Posted by miconsumer Zone 5 - MI (My Page) on
Fri, Apr 27, 12 at 19:42

Hello everyone,
I love reading through these forums for your "expert" advice. I always enjoyed gardening, but have so much more to learn! Thank you in advance for reading my lengthy post, and for your time and suggestions.

Background:
We purchased our home three years ago. It sits on a few acres in a rural residential area. The previous owners idea of landscaping was a run-down haphazard mess. It's been a major work in progress, but we've accomplished a lot. Because of the time and money we've invested, I try to research a lot BEFORE sticking a new plant in the ground. But, I really need some advice.

My dilemma:
As you will see from the pictures, we have a foundation flower bed that extends from the front of the house under our wraparound porch, around to the side and the extends outward as it undulates down a hill with a couple of landscape walls and finally tapers off on the back of our home.

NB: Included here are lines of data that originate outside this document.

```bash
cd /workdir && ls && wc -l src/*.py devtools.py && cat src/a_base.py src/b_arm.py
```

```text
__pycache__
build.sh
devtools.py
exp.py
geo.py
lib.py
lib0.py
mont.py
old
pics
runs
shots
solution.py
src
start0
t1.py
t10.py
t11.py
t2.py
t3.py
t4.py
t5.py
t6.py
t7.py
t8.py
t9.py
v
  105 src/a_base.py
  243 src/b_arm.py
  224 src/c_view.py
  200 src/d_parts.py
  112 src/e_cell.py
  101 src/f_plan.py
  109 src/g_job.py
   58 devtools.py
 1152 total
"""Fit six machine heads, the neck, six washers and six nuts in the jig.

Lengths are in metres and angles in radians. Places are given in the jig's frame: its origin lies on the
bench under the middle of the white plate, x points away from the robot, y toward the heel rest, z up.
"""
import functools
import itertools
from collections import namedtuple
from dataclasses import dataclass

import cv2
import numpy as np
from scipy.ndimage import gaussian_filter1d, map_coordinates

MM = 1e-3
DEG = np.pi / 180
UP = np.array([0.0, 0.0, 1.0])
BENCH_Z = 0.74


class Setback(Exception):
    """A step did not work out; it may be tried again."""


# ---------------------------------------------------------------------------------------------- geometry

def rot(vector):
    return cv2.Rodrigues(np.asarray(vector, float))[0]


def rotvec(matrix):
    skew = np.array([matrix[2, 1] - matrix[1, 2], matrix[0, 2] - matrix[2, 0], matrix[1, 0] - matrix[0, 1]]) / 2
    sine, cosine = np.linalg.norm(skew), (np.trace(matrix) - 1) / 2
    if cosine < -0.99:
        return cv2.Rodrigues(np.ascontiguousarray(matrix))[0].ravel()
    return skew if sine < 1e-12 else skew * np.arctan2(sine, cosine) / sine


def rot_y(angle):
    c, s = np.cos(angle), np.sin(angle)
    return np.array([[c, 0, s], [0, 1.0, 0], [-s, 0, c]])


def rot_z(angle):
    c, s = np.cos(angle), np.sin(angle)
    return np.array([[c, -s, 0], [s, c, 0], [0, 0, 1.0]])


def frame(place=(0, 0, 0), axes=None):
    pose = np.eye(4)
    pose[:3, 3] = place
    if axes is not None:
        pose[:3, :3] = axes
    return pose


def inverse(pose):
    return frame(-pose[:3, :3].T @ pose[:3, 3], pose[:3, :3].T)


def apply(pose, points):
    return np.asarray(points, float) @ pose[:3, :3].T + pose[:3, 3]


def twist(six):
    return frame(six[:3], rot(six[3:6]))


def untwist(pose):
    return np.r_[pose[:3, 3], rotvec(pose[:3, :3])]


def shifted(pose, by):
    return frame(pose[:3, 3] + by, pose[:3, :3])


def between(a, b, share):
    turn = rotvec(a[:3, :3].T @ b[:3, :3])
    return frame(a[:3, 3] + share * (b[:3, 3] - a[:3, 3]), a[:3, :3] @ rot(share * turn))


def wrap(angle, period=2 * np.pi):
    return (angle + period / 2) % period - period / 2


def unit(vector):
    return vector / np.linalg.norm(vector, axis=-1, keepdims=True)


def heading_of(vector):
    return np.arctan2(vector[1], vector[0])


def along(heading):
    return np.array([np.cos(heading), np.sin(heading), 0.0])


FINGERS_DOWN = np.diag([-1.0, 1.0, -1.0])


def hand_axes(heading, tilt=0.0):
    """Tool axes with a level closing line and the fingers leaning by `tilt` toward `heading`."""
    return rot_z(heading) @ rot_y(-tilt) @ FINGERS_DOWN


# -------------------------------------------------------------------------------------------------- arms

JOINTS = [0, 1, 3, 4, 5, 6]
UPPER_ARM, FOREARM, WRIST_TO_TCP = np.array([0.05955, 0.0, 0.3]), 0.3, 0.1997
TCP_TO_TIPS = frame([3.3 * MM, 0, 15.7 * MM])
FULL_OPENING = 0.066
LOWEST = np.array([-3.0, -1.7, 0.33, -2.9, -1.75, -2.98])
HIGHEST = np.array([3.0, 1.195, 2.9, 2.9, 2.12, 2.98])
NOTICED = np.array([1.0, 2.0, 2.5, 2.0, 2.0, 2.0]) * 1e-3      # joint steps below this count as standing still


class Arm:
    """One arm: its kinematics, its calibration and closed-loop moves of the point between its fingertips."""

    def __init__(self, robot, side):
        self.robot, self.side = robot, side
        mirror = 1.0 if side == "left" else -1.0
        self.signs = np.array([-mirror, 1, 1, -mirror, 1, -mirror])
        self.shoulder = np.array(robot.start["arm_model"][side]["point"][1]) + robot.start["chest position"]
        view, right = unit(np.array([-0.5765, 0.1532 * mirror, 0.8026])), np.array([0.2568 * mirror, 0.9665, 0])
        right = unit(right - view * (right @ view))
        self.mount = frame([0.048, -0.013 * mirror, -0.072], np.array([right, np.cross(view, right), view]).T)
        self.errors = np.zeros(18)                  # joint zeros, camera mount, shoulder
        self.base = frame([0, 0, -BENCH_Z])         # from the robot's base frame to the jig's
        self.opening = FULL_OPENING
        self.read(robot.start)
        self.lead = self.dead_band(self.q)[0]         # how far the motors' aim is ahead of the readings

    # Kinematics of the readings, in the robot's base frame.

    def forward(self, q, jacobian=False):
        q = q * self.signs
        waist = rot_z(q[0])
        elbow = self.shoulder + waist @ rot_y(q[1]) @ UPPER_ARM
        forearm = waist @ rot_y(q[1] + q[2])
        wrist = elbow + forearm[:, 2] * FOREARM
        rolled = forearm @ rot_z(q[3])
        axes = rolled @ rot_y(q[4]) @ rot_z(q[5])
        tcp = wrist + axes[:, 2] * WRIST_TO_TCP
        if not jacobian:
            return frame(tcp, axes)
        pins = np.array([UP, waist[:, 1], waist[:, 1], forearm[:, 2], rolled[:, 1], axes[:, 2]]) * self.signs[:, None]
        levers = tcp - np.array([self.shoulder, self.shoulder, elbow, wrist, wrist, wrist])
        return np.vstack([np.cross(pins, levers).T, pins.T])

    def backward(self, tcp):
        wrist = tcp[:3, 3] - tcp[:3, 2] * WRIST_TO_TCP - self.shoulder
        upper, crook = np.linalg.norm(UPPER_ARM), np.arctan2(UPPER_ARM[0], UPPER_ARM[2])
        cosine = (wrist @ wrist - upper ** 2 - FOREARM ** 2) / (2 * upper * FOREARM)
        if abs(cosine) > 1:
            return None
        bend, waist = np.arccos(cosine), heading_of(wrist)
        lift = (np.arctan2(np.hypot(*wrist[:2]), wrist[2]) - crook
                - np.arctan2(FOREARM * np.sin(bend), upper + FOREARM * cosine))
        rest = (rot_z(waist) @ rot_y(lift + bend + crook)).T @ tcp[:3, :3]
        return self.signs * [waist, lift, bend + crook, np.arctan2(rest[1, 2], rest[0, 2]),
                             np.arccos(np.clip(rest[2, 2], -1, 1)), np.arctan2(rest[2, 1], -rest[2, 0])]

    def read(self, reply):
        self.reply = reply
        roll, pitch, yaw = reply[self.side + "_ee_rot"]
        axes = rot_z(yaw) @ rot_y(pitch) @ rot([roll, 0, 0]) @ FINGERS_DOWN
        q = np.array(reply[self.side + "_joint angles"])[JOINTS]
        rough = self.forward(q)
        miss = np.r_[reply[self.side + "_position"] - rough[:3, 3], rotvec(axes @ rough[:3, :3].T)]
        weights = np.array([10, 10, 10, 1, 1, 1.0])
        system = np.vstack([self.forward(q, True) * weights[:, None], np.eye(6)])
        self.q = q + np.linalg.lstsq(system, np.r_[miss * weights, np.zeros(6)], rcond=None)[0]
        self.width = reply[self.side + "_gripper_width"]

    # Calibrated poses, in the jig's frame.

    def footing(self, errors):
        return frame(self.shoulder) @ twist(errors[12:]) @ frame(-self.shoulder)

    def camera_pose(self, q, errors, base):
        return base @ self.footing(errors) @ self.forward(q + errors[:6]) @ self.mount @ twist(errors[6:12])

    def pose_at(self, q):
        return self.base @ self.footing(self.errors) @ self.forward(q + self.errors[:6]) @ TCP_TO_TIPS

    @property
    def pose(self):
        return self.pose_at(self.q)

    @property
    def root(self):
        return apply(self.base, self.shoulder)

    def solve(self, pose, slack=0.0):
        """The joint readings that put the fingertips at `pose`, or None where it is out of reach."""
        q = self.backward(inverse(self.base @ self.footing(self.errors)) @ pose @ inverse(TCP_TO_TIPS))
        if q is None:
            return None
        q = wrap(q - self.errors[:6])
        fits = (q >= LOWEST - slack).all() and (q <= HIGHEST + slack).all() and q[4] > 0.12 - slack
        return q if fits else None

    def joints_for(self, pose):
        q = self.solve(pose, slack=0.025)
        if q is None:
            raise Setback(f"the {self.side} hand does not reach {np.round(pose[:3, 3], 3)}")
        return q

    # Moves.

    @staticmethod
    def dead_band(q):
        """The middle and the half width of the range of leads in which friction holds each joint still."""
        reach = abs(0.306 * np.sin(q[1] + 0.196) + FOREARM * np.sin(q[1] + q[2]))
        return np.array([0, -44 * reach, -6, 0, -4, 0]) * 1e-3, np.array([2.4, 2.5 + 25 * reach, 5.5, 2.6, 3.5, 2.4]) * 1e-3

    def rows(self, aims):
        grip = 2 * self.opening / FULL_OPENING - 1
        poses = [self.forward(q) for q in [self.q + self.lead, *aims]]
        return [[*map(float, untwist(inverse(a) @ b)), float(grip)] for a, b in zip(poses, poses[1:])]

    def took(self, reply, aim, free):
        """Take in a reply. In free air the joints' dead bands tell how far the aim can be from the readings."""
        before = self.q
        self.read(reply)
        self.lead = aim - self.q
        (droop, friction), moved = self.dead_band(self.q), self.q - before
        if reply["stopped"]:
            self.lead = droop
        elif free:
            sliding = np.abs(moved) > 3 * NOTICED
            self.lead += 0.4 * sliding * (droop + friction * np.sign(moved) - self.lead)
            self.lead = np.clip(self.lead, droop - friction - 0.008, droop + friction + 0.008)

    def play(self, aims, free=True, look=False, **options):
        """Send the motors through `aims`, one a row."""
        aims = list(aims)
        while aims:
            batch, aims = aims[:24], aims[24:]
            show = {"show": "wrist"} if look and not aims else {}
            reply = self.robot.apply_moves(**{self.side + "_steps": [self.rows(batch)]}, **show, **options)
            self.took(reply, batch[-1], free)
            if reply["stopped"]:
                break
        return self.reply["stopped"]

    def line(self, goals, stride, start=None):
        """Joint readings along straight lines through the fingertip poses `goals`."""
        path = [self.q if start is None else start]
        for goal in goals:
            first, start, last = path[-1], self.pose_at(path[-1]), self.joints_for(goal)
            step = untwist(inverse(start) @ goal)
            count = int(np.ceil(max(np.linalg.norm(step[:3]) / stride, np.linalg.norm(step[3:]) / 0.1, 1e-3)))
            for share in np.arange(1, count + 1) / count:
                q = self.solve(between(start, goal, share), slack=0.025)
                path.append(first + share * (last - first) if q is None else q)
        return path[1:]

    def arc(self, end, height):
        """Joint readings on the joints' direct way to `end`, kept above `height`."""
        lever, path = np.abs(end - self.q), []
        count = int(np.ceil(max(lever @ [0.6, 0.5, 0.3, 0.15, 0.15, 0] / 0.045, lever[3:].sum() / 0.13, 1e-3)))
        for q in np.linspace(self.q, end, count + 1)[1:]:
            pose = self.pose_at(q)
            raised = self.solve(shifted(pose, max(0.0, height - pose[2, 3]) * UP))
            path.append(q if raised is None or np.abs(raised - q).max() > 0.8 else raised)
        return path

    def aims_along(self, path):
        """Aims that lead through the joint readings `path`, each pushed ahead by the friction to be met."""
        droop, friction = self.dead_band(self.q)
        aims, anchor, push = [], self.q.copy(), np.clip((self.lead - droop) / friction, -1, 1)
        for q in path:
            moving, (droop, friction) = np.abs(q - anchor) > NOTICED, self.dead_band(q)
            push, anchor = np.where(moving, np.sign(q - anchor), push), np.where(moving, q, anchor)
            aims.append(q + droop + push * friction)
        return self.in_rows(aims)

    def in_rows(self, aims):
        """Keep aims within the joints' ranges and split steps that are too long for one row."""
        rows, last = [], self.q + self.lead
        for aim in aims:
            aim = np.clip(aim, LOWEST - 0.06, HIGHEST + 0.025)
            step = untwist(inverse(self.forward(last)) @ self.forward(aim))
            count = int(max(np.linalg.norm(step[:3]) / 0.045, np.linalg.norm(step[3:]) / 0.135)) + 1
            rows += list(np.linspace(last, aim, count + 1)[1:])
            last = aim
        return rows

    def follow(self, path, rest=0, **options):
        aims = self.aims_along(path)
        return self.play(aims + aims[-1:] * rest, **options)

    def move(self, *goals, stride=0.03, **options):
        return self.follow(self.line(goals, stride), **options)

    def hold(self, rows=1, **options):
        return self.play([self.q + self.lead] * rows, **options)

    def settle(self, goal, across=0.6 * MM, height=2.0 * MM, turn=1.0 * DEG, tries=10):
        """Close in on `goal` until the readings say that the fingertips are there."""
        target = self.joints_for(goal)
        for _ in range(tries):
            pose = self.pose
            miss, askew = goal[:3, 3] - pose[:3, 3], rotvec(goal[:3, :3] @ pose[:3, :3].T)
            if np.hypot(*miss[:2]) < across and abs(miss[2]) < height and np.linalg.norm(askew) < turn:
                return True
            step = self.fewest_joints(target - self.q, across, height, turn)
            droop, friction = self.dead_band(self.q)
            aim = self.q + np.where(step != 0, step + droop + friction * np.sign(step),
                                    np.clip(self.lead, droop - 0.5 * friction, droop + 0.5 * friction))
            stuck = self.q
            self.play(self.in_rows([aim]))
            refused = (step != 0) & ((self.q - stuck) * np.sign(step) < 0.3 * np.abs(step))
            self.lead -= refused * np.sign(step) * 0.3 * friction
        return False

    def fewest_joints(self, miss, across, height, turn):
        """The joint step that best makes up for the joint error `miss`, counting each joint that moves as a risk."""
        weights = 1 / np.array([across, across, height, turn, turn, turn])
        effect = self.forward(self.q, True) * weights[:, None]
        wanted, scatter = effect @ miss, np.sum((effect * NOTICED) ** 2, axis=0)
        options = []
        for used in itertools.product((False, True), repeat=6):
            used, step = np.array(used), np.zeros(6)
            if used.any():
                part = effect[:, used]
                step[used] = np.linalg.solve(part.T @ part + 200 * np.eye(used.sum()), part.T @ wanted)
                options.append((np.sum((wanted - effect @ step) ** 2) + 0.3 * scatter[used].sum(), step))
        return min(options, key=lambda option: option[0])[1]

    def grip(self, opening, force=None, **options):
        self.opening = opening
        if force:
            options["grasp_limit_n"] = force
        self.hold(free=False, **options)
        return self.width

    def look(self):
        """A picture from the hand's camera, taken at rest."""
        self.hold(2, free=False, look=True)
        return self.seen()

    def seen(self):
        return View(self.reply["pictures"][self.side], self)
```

The front of our home has southern exposure, which means it gets a lot of hot sun, all day long in the summer. The side of the house is eastern exposure. It too gets a lot of sun, but it's early in the day. The back of our home faces north. Aside from some morning sun slanting from the east, it's shaded all day long. I am trying to plant a flowerbed with shrubs and perennials that look cohesive despite the variations in exposure and levels. Review the pics below to see what I mean.

Here is a photo of the front, southeast corner of our home and flowerbed. I currently have lavender near the front porch steps. I then staggered green gem boxwood and dark pink double knockout roses. I have silvermound planted in front of those.

East section of the flowerbed, top level. Here, I don't have much. Not sure how to continue the foundation landscaping. I don't necessarily need to cover the stonework. All I have thus far is a yellow coreopsis, three sedum, a couple of redhead perennial grasses that grow on top of the wall (they frame the view to our backyard nicely, I think), and a few pink coneflowers.

East section, bottom level. Here I planted a Sandra Bernhard peony against the wall. I also have a couple of Wine and Roses weigelia on either end of this section.

Rear view of side, north section (Gotta love yellow siding. Power-washing is on our to-do list this spring!) I only have a couple of yellow and pink coneflowers I stuck in the ground beneath the wall after moving them from elsewhere. Not a good spot for them, since it's so shady.

Thoughts? Again, I am looking for a nice mix of shrubs and perennials. I am willing to move my existing plants as needed. My garden also needs to be deer-resistant. I already have daylilies and roses in the front that I must spray to repel the deer, so I don't want to add any more to the mix. I also don't want anything invasive!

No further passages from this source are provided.